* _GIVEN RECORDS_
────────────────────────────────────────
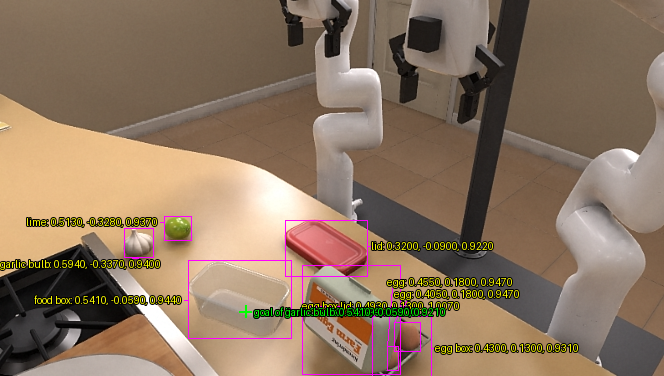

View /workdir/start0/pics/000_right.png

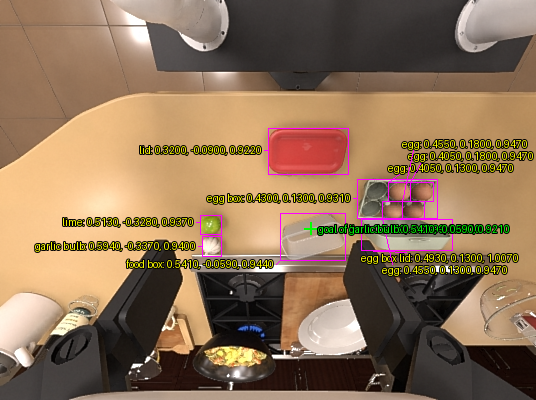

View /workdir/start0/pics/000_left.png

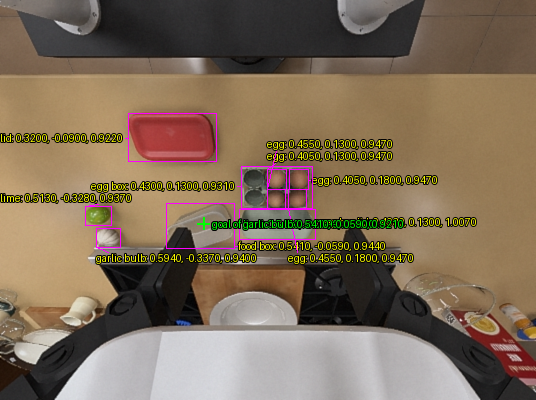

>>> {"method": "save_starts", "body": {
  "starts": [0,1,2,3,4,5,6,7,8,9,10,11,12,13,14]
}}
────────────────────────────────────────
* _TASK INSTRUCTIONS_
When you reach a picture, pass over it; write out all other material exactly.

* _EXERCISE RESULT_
View /workdir/start0/pics/000_right.png


View /workdir/start0/pics/000_left.png


>>> {"method": "save_starts", "body": {
  "starts": [0,1,2,3,4,5,6,7,8,9,10,11,12,13,14]
}}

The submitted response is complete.